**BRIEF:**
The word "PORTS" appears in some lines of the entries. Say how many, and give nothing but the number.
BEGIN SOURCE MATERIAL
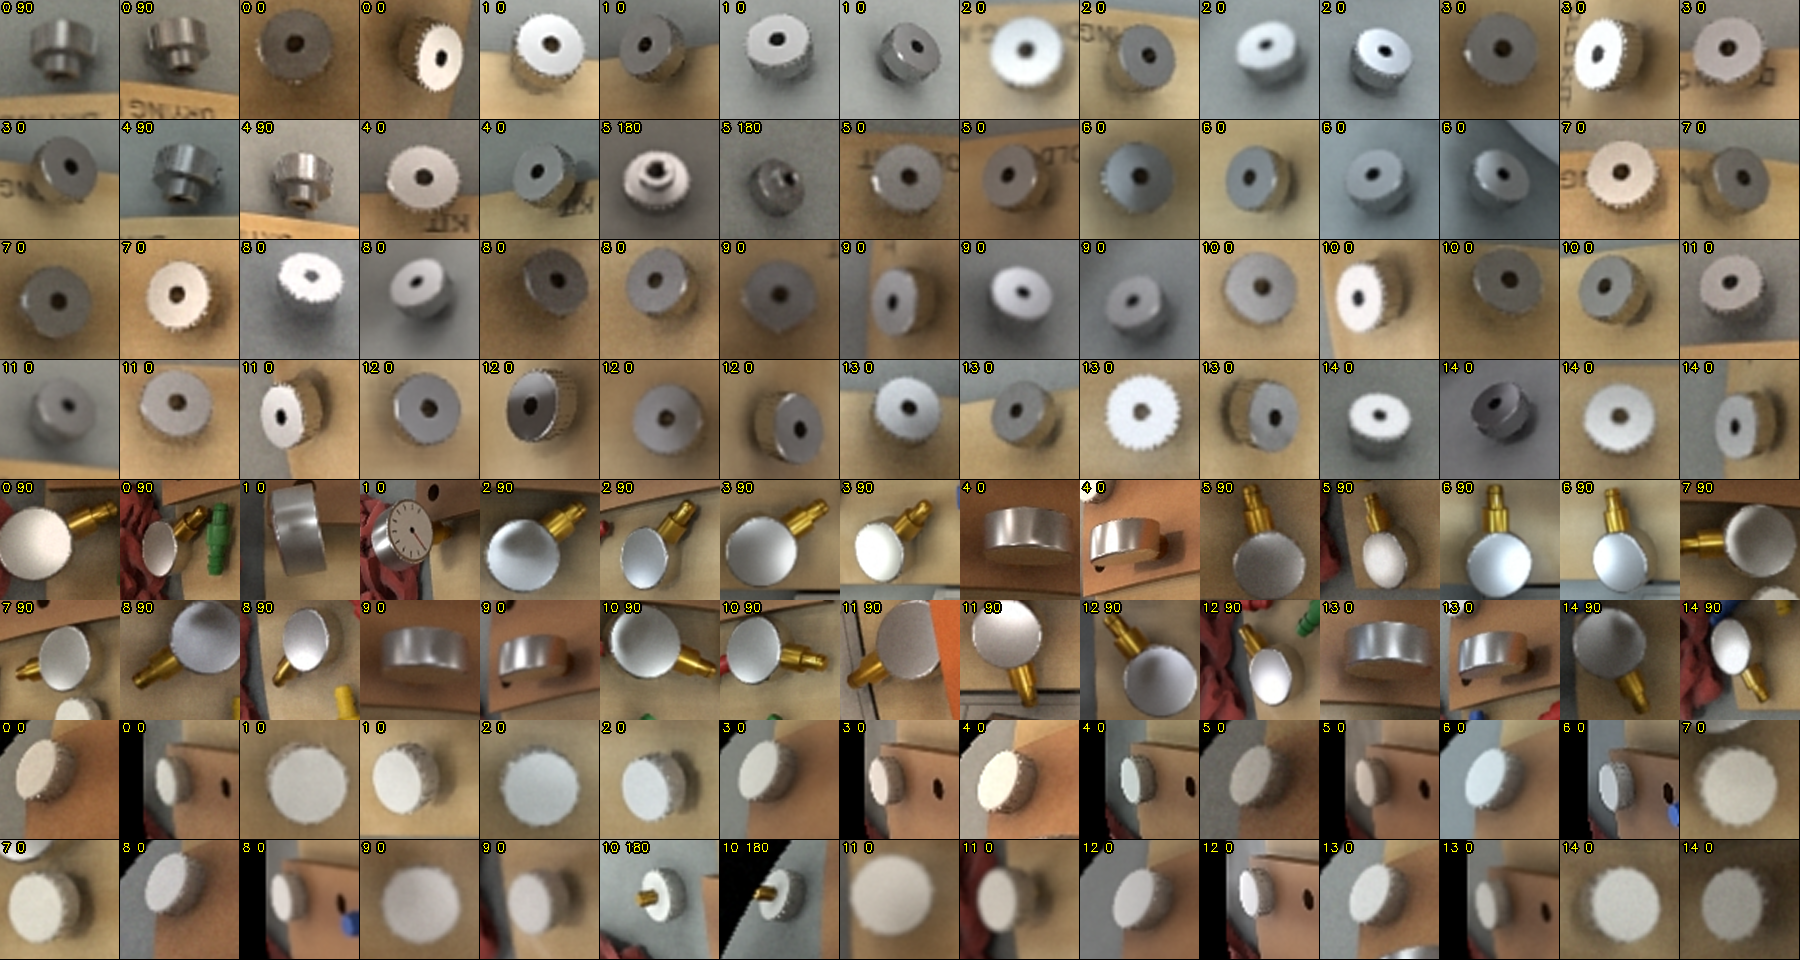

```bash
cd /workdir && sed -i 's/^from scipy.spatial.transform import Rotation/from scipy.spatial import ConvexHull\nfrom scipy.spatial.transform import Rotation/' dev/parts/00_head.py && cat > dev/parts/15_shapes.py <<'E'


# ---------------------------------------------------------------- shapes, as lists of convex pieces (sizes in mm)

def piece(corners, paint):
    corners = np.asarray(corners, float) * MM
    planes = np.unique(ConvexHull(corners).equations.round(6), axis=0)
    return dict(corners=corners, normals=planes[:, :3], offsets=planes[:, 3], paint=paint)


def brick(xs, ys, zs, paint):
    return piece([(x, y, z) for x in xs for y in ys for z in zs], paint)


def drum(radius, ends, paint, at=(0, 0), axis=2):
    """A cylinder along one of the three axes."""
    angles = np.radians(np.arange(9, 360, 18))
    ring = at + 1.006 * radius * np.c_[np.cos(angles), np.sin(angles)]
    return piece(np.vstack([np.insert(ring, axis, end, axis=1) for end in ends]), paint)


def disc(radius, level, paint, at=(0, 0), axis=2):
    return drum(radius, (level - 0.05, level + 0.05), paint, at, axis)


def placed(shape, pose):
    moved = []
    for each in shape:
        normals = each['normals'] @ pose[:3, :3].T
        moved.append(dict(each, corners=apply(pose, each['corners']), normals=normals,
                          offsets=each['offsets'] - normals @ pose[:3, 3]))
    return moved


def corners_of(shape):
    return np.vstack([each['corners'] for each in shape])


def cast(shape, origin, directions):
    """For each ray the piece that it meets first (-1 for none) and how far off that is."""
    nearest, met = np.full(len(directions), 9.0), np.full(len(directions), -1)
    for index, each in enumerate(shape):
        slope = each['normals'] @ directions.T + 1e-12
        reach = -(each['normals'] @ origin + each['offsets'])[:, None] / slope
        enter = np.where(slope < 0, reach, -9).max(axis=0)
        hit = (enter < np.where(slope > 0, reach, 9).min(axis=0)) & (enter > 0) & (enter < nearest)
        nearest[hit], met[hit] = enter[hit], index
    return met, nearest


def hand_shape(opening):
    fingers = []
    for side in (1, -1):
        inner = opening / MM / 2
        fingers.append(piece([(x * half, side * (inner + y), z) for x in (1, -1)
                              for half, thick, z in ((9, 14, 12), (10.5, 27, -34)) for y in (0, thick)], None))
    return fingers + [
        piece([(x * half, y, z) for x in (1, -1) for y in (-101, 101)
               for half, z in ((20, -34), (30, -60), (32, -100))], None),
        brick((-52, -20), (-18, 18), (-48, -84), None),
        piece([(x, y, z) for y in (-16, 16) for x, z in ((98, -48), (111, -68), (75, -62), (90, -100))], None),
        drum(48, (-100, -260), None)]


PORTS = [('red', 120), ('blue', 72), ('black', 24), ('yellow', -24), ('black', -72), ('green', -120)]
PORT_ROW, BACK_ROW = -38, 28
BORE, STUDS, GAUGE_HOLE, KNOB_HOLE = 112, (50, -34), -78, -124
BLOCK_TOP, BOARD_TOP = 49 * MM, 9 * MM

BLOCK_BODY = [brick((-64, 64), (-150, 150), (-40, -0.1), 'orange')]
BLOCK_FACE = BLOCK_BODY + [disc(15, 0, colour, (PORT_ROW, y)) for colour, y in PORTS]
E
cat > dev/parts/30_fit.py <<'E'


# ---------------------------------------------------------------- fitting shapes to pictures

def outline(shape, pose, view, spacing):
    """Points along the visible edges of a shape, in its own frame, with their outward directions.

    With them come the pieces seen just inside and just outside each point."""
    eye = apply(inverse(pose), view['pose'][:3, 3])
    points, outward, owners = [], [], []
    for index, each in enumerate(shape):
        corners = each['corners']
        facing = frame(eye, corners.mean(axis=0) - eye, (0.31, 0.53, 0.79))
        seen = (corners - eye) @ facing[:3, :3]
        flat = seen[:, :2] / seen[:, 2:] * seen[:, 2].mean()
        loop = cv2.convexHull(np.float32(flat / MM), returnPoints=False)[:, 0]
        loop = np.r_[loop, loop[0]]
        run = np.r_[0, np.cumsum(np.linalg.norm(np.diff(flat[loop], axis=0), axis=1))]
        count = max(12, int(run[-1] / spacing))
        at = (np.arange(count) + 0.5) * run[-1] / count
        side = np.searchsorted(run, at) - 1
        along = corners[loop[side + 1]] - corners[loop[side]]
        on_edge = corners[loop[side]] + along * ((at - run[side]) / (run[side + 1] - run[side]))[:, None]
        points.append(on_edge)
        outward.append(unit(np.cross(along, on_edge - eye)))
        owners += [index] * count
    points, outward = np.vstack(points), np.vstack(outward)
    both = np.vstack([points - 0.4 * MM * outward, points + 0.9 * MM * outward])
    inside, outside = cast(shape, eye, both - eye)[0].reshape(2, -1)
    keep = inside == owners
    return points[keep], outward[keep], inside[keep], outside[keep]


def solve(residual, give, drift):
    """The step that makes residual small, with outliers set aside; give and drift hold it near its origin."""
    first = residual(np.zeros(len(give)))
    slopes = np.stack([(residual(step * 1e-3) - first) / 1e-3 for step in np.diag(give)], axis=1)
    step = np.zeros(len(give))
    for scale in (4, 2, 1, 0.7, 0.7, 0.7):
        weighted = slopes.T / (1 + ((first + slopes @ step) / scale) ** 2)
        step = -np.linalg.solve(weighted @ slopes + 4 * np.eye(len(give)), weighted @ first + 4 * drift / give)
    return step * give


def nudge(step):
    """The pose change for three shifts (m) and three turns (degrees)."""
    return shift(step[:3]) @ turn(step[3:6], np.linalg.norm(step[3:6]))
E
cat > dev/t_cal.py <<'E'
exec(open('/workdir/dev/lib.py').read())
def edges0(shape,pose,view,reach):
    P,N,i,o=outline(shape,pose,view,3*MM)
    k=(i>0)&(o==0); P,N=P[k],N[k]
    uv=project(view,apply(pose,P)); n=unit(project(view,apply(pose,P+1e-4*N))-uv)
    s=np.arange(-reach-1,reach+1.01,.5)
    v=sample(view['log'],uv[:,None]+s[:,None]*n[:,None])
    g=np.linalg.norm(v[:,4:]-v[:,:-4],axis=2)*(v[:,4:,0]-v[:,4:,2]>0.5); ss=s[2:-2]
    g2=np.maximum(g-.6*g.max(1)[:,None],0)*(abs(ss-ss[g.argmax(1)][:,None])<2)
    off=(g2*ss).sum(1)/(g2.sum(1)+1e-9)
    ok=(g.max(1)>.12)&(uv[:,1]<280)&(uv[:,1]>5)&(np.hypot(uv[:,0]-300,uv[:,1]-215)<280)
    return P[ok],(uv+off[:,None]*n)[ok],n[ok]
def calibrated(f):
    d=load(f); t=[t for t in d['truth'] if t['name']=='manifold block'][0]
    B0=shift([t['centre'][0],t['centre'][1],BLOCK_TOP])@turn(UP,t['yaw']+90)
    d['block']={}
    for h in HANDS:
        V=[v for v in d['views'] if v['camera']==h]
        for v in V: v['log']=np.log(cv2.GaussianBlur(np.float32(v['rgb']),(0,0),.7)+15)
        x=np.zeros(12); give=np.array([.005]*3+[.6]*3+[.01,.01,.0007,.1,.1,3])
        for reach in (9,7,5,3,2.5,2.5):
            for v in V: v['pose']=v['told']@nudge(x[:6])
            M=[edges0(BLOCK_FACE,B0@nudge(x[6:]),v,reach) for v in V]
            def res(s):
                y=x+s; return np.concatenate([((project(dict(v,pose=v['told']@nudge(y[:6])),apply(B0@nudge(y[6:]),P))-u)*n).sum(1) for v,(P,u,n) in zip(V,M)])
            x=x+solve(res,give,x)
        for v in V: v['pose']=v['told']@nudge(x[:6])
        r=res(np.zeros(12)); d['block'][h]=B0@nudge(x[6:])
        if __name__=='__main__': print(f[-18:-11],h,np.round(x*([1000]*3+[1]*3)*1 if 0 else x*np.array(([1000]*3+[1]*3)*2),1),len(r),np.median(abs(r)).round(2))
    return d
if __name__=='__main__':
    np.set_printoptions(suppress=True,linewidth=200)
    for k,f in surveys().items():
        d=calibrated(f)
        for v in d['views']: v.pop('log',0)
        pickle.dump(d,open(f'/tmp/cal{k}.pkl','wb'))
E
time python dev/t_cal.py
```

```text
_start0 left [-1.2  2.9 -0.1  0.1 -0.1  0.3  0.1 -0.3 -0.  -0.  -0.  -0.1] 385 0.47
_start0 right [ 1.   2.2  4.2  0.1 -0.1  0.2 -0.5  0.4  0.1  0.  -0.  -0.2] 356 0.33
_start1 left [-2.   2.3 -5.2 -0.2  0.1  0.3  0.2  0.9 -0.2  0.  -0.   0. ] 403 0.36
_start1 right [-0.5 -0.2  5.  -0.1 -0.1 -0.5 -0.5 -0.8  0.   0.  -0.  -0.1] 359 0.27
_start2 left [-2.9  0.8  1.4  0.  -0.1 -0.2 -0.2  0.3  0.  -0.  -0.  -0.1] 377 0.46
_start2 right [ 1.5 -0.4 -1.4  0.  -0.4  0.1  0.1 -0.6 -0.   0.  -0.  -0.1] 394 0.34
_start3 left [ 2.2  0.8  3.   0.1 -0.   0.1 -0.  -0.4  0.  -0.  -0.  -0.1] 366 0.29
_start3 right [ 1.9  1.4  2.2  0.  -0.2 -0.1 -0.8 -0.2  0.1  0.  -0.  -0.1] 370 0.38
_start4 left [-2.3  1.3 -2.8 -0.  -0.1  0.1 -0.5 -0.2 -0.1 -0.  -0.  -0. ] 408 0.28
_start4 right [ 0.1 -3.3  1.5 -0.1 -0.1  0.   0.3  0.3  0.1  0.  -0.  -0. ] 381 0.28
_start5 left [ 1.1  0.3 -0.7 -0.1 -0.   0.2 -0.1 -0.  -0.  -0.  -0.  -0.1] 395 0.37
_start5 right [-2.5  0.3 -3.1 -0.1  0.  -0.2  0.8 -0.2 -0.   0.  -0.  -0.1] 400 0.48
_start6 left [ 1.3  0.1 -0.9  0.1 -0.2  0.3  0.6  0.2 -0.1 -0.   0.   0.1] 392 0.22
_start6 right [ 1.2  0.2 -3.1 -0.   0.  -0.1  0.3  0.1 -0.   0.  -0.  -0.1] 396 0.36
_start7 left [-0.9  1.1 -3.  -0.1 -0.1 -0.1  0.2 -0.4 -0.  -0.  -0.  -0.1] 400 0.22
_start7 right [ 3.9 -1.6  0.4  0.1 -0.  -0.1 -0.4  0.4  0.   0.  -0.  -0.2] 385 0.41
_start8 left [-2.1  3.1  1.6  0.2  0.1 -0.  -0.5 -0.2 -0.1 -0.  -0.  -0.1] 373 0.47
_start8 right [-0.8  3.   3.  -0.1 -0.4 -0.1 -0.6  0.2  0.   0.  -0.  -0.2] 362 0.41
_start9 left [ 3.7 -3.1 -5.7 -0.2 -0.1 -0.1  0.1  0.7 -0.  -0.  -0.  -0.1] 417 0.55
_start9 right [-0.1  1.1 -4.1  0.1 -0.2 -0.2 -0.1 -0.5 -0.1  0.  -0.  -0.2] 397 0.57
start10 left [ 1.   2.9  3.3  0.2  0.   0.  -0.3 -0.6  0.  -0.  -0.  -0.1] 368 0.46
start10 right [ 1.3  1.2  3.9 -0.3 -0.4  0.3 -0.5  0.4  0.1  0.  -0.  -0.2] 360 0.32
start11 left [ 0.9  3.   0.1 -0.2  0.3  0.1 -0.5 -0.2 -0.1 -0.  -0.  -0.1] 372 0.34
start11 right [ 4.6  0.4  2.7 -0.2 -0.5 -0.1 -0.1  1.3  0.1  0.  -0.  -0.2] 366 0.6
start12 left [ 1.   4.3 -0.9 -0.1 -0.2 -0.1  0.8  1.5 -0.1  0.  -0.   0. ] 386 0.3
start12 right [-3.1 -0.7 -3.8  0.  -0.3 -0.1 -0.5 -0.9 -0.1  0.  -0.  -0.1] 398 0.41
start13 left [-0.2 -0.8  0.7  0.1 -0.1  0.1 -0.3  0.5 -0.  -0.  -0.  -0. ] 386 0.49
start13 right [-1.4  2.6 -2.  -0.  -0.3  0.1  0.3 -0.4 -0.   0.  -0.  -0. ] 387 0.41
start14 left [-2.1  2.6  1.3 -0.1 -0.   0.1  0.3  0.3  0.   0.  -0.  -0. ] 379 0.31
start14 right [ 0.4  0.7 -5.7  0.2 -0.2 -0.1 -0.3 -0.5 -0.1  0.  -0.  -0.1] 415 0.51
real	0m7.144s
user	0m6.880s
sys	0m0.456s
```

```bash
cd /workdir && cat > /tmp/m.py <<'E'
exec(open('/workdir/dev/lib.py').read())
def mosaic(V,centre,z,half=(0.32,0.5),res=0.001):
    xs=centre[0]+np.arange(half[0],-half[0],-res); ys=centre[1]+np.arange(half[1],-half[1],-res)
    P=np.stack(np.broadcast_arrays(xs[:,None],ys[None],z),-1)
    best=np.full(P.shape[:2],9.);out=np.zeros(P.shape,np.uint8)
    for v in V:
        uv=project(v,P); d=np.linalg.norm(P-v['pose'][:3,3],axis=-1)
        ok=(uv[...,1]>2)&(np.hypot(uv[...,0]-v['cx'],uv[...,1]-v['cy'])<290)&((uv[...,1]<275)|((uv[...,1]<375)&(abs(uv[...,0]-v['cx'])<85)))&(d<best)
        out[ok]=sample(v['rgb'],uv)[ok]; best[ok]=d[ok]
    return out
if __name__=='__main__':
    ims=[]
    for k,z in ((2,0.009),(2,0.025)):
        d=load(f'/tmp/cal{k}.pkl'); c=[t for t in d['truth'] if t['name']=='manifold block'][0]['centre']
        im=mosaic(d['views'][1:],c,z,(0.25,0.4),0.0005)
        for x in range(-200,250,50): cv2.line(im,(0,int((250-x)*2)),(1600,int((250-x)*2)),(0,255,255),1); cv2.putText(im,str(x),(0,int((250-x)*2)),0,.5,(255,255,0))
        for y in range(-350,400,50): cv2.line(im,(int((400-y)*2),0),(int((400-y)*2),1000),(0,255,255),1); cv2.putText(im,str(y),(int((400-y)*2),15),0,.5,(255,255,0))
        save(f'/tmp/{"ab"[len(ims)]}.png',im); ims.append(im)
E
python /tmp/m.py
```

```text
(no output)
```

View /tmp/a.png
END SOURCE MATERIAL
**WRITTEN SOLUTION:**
2